The mi gyaung (မိကျောင်း /my/) or kyam (ကျာံ, /mnw/; pronounced "chyam") is a crocodile-shaped fretted, plucked zither with three strings that is used as a traditional instrument in Burma. It is associated with the Mon people. Both Burmese and Mon names also mean 'crocodile.'

Tube zither of Myanmar, carved of wood in the shape of a crocodile with extended head and tail. It has three metal strings which pass over eight to ten raised movable frets on the flat top of the instrument and fasten to tuning pegs near the tail. This zither is related to similar instruments distributed widely in Southeast Asia. While the crocodile shape is not always found elsewhere, the reptilian name remains in variants such as the Thai čhakchē (‘alligator’, wooden tube zither) and the Indonesian and Philippine kacapi (box zither). In southern Myanmar the mí-gyaùng is associated with the Mon (who know it as kyam), an ethnic people linguistically related to the Mon-Khmer of Thailand and Cambodia.

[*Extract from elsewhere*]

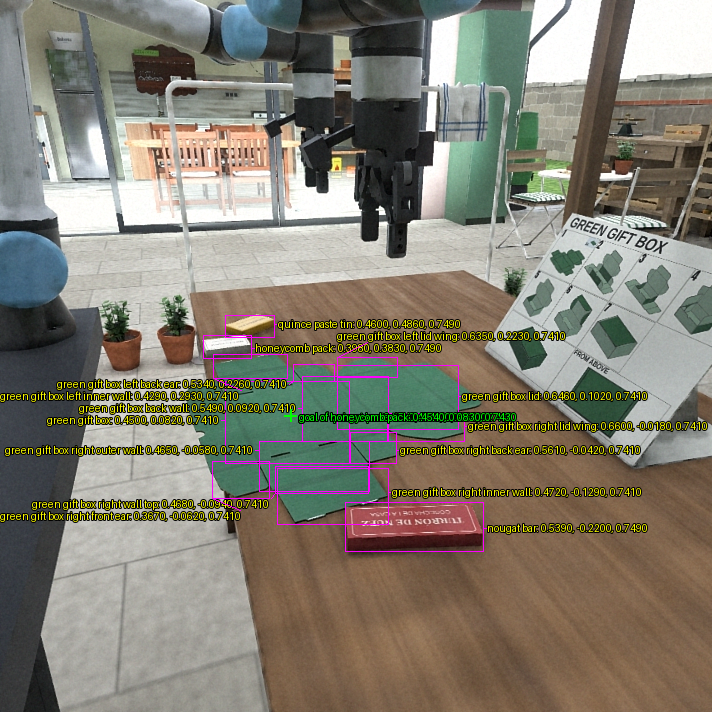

The instrument's body is made of wood that is carved out on the underside like a dugout canoe. It has approximately 13 raised wooden frets that are diatonically rather than equidistantly or chromatically spaced. It has a carved crocodile's head and tail, as well as four legs. Its strings are tuned (from low to high) FCF. The lowest string is made of brass and the two higher strings are made from nylon. It is plucked with a short rod-shaped plectrum that tapers to a point, made of horn or hardwood. Unlike the Thai jakhe, the plectrum is not tied onto the right index finger, but instead simply held in the hand. Tremolo technique is often used. The instrument has a buzzing sound because the strings are raised just off the flat bridge by a sliver of bamboo or other thin material such as plastic.

It is similar to the Thai jakhe, the Cambodian krapeu (takhe), and Indonesian/Filipino kacapi. However, while the mi gyaung has realistic zoological features, its Thai and Cambodian relatives' animal forms are much more abstract.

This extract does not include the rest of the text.